In 2015, only 34 juvenile arrests in which possession of cannabis was the only charge were made in the City of Orlando. Only 293 adults were arrested when possession of cannabis was the only charge by OPD. The number of juvenile arrests in 2015 for marijuana possession was actually down from the year before, as there were 42 juvenile arrests made in which possession of cannabis was the only charge in 2014. Only 335 adults were arrested in 2014.

According to the data provided by OPD, the highest number of juvenile arrests for only marijuana possession was 63, in 2011. That same year, 397 adults were arrested for that reason. Rounding out the data, 38 juveniles and 412 adults were arrested in 2012, while 51 juveniles and 365 adults were arrested in 2013, where the only charge was for possession of cannabis.

Considering all of Orlando’s real problems, it’s not exactly the “top reform issue” locally based on the data. In other places, yes, arrests for marijuana possession are a terrible problem part of the failed war on drugs. But here in Orlando, not so much.

So why is Mayor Dyer finally decriminalizing possession of small amounts of marijuana in Orlando? Because it’s an easy political win that is not conceding much of anything.

Let’s be honest, there’s no surprise here. In fact, other cities around Florida have been leading the way on decriminalization efforts, including in South Florida, Volusia County and Tampa. This is a political wave sweeping the nation right now. Dyer and Orlando are actually behind the times on this. Local attorney and big Dyer supporter John Morgan has been pushing for marijuana reform and medical marijuana for literally years now. Orlando falling behind other cities does not line up with Dyer’s push to make Orlando a “city of the future.”

There’s nothing “new” to this issue, except maybe the news that the City of Orlando is merely voting on an ordinance to codify what was already being done by the Orlando Police Department. Based on the actual data from OPD, officers were usually just taking the marijuana and letting suspects go with a warning in most cases already. Let’s not forget, the Orlando police did not even investigate when Buddy Dyer’s son crashed into a house and a bong was found near the crash site.

The proposed ordinance is a good start, certainly. But it’s not a big deal in any way. It’s a distraction for the public. If anything, now the City of Orlando will issue a citation, meaning fines and a database logging the activity.

Organize Now is only helping Dyer selfishly turn this no-brainer into a “social justice” issue for Orlando, all while Dyer pushes the gentrification of the African-American neighborhood Parramore, while Dyer builds industrial warehouses in protected environmental space near minority neighborhoods, and while Dyer completely refuses to acknowledge the ongoing police brutality and excessive force happening in our city, among many other real serious issues impacting the minority community. Also, Dyer’s Deputy Chief of Staff Heather Fagan was unaware of details regarding meetings or discussions with Organize Now’s Racial Justice Committee, meaning the impact of their discussions on Dyer’s decision was likely limited at best.
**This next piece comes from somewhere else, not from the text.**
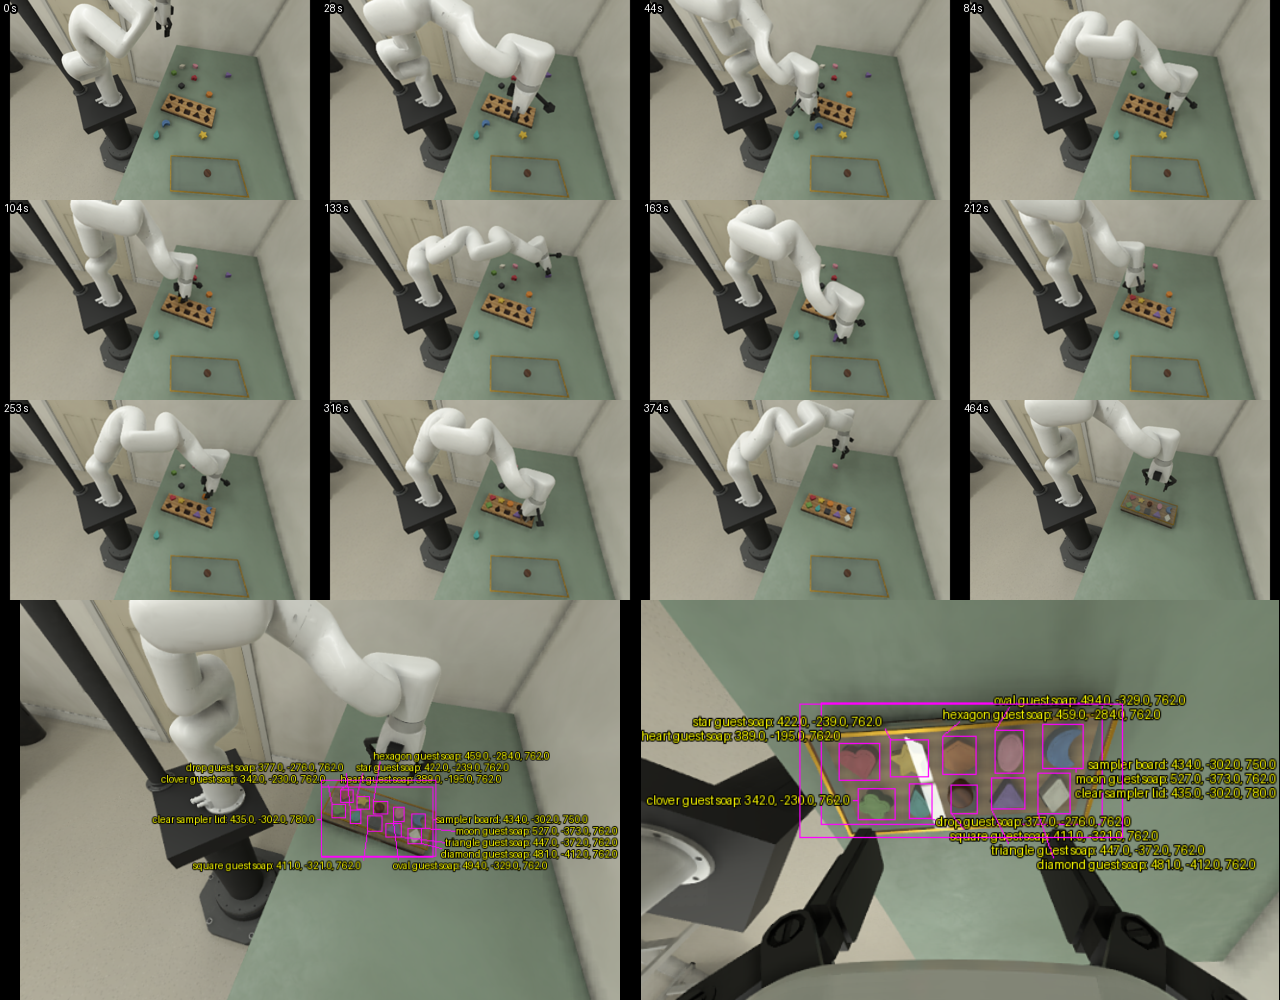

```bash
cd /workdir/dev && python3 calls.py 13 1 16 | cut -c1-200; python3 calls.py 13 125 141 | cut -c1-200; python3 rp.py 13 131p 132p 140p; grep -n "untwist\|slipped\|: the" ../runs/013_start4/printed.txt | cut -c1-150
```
In reality, arrests made for only cannabis possession are a non-issue in Orlando. That’s why Chief Mina is supportive, while pointing out nothing will really change except the fine. “I support the proposed ordinance as our officers can still use their discretion and make arrests in certain situations,” Chief Mina said. “For example, a person who has a recent criminal history of sale and delivery of cannabis or another controlled substance would not be issued a code violation.”

“Again, our officers will still have discretion to arrest based on the current state law,” he added. “But the proposed ordinance gives our officers another option to help modify illegal behavior without subjecting that person to an arrest and criminal history.”